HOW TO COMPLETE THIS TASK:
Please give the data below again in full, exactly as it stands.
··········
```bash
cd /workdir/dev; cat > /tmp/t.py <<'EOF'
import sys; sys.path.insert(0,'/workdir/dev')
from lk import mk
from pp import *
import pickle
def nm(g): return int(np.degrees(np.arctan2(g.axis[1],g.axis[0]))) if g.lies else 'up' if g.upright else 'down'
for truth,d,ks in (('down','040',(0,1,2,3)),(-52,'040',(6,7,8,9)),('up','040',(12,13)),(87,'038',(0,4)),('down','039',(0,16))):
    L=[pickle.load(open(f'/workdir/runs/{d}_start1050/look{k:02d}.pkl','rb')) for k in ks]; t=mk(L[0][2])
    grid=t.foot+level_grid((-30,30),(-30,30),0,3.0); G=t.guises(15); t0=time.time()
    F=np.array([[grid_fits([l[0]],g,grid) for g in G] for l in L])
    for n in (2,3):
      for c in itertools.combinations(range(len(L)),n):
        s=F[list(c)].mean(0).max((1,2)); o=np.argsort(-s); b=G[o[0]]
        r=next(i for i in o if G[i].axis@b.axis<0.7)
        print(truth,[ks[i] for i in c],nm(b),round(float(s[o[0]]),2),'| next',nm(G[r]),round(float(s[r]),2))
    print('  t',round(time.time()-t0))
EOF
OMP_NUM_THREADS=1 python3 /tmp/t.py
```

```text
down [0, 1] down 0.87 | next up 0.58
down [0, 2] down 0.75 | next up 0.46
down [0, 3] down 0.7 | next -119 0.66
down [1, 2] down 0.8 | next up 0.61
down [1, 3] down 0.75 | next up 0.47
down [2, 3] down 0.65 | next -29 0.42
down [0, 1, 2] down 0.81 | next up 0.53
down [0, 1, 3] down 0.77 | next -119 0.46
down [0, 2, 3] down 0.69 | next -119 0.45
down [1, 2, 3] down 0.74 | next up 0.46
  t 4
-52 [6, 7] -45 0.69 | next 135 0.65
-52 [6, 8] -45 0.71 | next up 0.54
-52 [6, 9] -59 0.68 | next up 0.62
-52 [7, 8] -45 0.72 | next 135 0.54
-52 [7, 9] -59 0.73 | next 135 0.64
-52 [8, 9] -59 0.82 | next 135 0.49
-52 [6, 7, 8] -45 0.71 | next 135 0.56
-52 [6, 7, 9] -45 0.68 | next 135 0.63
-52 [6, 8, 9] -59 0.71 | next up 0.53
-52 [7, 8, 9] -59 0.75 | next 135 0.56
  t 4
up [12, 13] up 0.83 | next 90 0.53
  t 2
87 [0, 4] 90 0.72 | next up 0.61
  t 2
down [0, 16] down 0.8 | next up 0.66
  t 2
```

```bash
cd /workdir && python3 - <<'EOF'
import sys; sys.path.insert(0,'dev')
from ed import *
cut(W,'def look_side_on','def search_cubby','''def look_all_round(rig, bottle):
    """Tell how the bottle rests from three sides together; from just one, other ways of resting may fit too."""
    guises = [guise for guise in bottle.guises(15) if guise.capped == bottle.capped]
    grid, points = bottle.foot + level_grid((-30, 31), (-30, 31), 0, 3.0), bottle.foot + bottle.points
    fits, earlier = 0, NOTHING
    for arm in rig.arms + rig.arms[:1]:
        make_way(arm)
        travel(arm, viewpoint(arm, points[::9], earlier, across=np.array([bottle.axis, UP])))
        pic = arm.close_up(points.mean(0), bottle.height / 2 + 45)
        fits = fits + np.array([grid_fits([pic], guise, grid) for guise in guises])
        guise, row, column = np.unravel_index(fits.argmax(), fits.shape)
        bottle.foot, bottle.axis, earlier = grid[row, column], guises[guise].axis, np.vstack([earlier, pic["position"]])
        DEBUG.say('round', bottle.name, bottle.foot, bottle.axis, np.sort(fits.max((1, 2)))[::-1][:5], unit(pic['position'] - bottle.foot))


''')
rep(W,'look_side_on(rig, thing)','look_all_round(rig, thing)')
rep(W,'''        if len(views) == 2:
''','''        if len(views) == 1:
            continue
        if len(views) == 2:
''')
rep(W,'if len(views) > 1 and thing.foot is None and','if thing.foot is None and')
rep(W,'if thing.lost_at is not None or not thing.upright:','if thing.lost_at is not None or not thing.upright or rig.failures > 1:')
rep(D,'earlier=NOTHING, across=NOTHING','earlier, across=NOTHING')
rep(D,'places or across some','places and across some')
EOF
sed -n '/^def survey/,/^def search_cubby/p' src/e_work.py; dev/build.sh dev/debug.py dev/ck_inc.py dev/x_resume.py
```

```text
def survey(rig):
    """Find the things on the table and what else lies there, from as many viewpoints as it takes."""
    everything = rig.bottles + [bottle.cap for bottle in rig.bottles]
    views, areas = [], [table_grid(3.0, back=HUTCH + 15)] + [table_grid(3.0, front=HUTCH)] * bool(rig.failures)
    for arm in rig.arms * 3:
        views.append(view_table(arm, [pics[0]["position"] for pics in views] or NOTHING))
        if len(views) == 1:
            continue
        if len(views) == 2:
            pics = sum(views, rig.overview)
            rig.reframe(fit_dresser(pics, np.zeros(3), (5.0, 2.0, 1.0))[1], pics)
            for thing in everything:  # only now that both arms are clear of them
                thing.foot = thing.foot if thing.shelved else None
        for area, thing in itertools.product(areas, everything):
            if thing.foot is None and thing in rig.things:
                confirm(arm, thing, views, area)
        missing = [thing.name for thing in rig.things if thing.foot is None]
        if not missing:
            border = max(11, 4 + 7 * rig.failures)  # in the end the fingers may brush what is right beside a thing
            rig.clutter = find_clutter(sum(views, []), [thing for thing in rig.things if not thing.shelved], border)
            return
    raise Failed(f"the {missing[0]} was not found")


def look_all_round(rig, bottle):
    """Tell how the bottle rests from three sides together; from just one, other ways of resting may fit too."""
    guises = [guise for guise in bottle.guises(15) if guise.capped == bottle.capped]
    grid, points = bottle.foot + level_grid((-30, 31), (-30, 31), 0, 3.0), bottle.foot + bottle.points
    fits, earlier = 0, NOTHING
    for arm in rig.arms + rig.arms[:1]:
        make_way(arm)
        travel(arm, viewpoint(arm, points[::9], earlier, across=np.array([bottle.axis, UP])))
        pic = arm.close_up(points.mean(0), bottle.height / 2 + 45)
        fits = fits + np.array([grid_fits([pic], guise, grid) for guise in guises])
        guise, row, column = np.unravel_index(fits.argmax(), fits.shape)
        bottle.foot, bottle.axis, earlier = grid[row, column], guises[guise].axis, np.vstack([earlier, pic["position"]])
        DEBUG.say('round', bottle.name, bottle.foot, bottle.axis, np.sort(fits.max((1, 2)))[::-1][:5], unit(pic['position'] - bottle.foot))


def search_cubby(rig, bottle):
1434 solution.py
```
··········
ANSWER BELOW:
```bash
cd /workdir/dev; cat > /tmp/t.py <<'EOF'
import sys; sys.path.insert(0,'/workdir/dev')
from lk import mk
from pp import *
import pickle
def nm(g): return int(np.degrees(np.arctan2(g.axis[1],g.axis[0]))) if g.lies else 'up' if g.upright else 'down'
for truth,d,ks in (('down','040',(0,1,2,3)),(-52,'040',(6,7,8,9)),('up','040',(12,13)),(87,'038',(0,4)),('down','039',(0,16))):
    L=[pickle.load(open(f'/workdir/runs/{d}_start1050/look{k:02d}.pkl','rb')) for k in ks]; t=mk(L[0][2])
    grid=t.foot+level_grid((-30,30),(-30,30),0,3.0); G=t.guises(15); t0=time.time()
    F=np.array([[grid_fits([l[0]],g,grid) for g in G] for l in L])
    for n in (2,3):
      for c in itertools.combinations(range(len(L)),n):
        s=F[list(c)].mean(0).max((1,2)); o=np.argsort(-s); b=G[o[0]]
        r=next(i for i in o if G[i].axis@b.axis<0.7)
        print(truth,[ks[i] for i in c],nm(b),round(float(s[o[0]]),2),'| next',nm(G[r]),round(float(s[r]),2))
    print('  t',round(time.time()-t0))
EOF
OMP_NUM_THREADS=1 python3 /tmp/t.py
```

```text
down [0, 1] down 0.87 | next up 0.58
down [0, 2] down 0.75 | next up 0.46
down [0, 3] down 0.7 | next -119 0.66
down [1, 2] down 0.8 | next up 0.61
down [1, 3] down 0.75 | next up 0.47
down [2, 3] down 0.65 | next -29 0.42
down [0, 1, 2] down 0.81 | next up 0.53
down [0, 1, 3] down 0.77 | next -119 0.46
down [0, 2, 3] down 0.69 | next -119 0.45
down [1, 2, 3] down 0.74 | next up 0.46
  t 4
-52 [6, 7] -45 0.69 | next 135 0.65
-52 [6, 8] -45 0.71 | next up 0.54
-52 [6, 9] -59 0.68 | next up 0.62
-52 [7, 8] -45 0.72 | next 135 0.54
-52 [7, 9] -59 0.73 | next 135 0.64
-52 [8, 9] -59 0.82 | next 135 0.49
-52 [6, 7, 8] -45 0.71 | next 135 0.56
-52 [6, 7, 9] -45 0.68 | next 135 0.63
-52 [6, 8, 9] -59 0.71 | next up 0.53
-52 [7, 8, 9] -59 0.75 | next 135 0.56
  t 4
up [12, 13] up 0.83 | next 90 0.53
  t 2
87 [0, 4] 90 0.72 | next up 0.61
  t 2
down [0, 16] down 0.8 | next up 0.66
  t 2
```

```bash
cd /workdir && python3 - <<'EOF'
import sys; sys.path.insert(0,'dev')
from ed import *
cut(W,'def look_side_on','def search_cubby','''def look_all_round(rig, bottle):
    """Tell how the bottle rests from three sides together; from just one, other ways of resting may fit too."""
    guises = [guise for guise in bottle.guises(15) if guise.capped == bottle.capped]
    grid, points = bottle.foot + level_grid((-30, 31), (-30, 31), 0, 3.0), bottle.foot + bottle.points
    fits, earlier = 0, NOTHING
    for arm in rig.arms + rig.arms[:1]:
        make_way(arm)
        travel(arm, viewpoint(arm, points[::9], earlier, across=np.array([bottle.axis, UP])))
        pic = arm.close_up(points.mean(0), bottle.height / 2 + 45)
        fits = fits + np.array([grid_fits([pic], guise, grid) for guise in guises])
        guise, row, column = np.unravel_index(fits.argmax(), fits.shape)
        bottle.foot, bottle.axis, earlier = grid[row, column], guises[guise].axis, np.vstack([earlier, pic["position"]])
        DEBUG.say('round', bottle.name, bottle.foot, bottle.axis, np.sort(fits.max((1, 2)))[::-1][:5], unit(pic['position'] - bottle.foot))


''')
rep(W,'look_side_on(rig, thing)','look_all_round(rig, thing)')
rep(W,'''        if len(views) == 2:
''','''        if len(views) == 1:
            continue
        if len(views) == 2:
''')
rep(W,'if len(views) > 1 and thing.foot is None and','if thing.foot is None and')
rep(W,'if thing.lost_at is not None or not thing.upright:','if thing.lost_at is not None or not thing.upright or rig.failures > 1:')
rep(D,'earlier=NOTHING, across=NOTHING','earlier, across=NOTHING')
rep(D,'places or across some','places and across some')
EOF
sed -n '/^def survey/,/^def search_cubby/p' src/e_work.py; dev/build.sh dev/debug.py dev/ck_inc.py dev/x_resume.py
```

```text
def survey(rig):
    """Find the things on the table and what else lies there, from as many viewpoints as it takes."""
    everything = rig.bottles + [bottle.cap for bottle in rig.bottles]
    views, areas = [], [table_grid(3.0, back=HUTCH + 15)] + [table_grid(3.0, front=HUTCH)] * bool(rig.failures)
    for arm in rig.arms * 3:
        views.append(view_table(arm, [pics[0]["position"] for pics in views] or NOTHING))
        if len(views) == 1:
            continue
        if len(views) == 2:
            pics = sum(views, rig.overview)
            rig.reframe(fit_dresser(pics, np.zeros(3), (5.0, 2.0, 1.0))[1], pics)
            for thing in everything:  # only now that both arms are clear of them
                thing.foot = thing.foot if thing.shelved else None
        for area, thing in itertools.product(areas, everything):
            if thing.foot is None and thing in rig.things:
                confirm(arm, thing, views, area)
        missing = [thing.name for thing in rig.things if thing.foot is None]
        if not missing:
            border = max(11, 4 + 7 * rig.failures)  # in the end the fingers may brush what is right beside a thing
            rig.clutter = find_clutter(sum(views, []), [thing for thing in rig.things if not thing.shelved], border)
            return
    raise Failed(f"the {missing[0]} was not found")


def look_all_round(rig, bottle):
    """Tell how the bottle rests from three sides together; from just one, other ways of resting may fit too."""
    guises = [guise for guise in bottle.guises(15) if guise.capped == bottle.capped]
    grid, points = bottle.foot + level_grid((-30, 31), (-30, 31), 0, 3.0), bottle.foot + bottle.points
    fits, earlier = 0, NOTHING
    for arm in rig.arms + rig.arms[:1]:
        make_way(arm)
        travel(arm, viewpoint(arm, points[::9], earlier, across=np.array([bottle.axis, UP])))
        pic = arm.close_up(points.mean(0), bottle.height / 2 + 45)
        fits = fits + np.array([grid_fits([pic], guise, grid) for guise in guises])
        guise, row, column = np.unravel_index(fits.argmax(), fits.shape)
        bottle.foot, bottle.axis, earlier = grid[row, column], guises[guise].axis, np.vstack([earlier, pic["position"]])
        DEBUG.say('round', bottle.name, bottle.foot, bottle.axis, np.sort(fits.max((1, 2)))[::-1][:5], unit(pic['position'] - bottle.foot))


def search_cubby(rig, bottle):
1434 solution.py
```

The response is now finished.